If there's one thing you can say for
Alfonso Cuaron's “Gravity,” it's that it is a stunningly filmed
depiction of life in orbit. You have to keep saying it over and
over, though, because there is very little else to say about it.
Dr. Ryan Stone (Sandra Bullock) is a
physician-astronaut on her first mission, aided by Matt Kowalski
(George Clooney) and some other faceless players. She is responsible
for installing some new kind of sensor in orbit. What does it do?
We are never told. What is her relationship to the other astronauts?
Did they train together? How long have they been in orbit together?
We never know. We are first introduced to them all during a
spacewalk which is quickly disrupted by a speeding cloud of space
debris. Hundreds of chunks of space junk batter the astronauts and
shuttle, sending Dr. Stone spinning of into space in her suit.
Fortunately, Matt is flying a jet pack and is able to chase her down,
link up, and get them both back to the shuttle. When they find their
shuttle completely gutted and useless, they have to set off together,
jet-packing from one orbit to the next to get to a space station that
might contain a way back to earth.
It isn't that Gravity doesn't try to
be more than a great-looking, action set-piece. The story attempts
some character development with the revelation that Dr. Stone lost a
young daughter to an accident a few years before the mission. This
has apparently left her depressed, or reticent, or walled off or
maybe single-mindedly driven. It's never really clear. We just know
it had an EFFECT, and now it's part of what she has to work through
to survive. As she does this, “Gravity” dips it's toe into
Existentialism, but we are never allowed to care enough about the
characters to make the philosophy matter.

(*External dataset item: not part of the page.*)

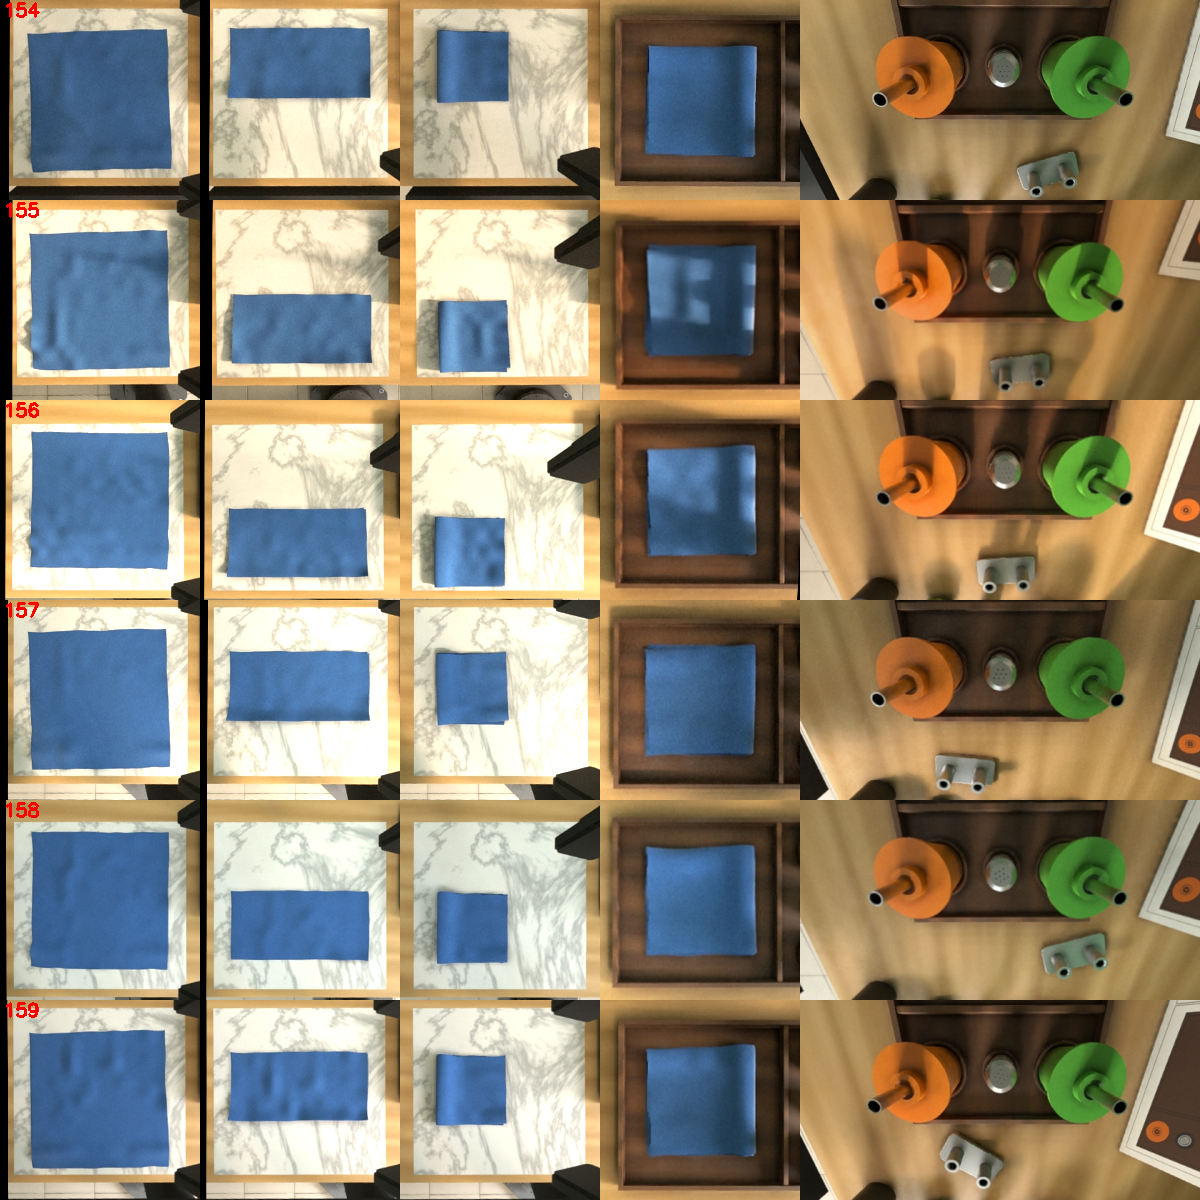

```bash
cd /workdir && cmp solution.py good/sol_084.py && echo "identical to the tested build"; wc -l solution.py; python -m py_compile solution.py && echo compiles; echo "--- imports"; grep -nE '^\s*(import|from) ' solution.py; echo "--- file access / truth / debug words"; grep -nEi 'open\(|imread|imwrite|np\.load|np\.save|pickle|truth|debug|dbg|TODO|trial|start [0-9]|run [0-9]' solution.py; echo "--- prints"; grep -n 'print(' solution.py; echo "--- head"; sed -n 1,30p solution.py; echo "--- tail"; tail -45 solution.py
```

As far as we know, only
human beings have Existentialist crises, and Dr. Stone is more a
cipher than a fully-fleshed human character. The same is true for
the action. There is lots of flying through space with earth in the
background, bashing into space stations and grappling madly for a
hand-hold, and it all looks awesome, but there never seems to be much
at stake. Neither astronaut seems to care much whether they make it
or not, and I never cared much either.
In spite of that, Alfonso Cuaron
probably did earn his Academy Award for Best Director. “Gravity”
is stunningly filmed, with fast-paced, zero-gravity action that would
keep you on the edge of your seat if it were happening to characters
in whom you had any investment. Sandra Bullock is as good as always,
but George Clooney seems to phone this one in. In any event, neither
is given very much to do.
For me, I suppose, “Gravity”
suffers from its own hype. Had I come into this film without
expectations, I might have been wowed. It is a pretty cool film if
you just view it as a 90 minute short. As a full-length feature,
however, “Gravity” lacks, well, gravitas.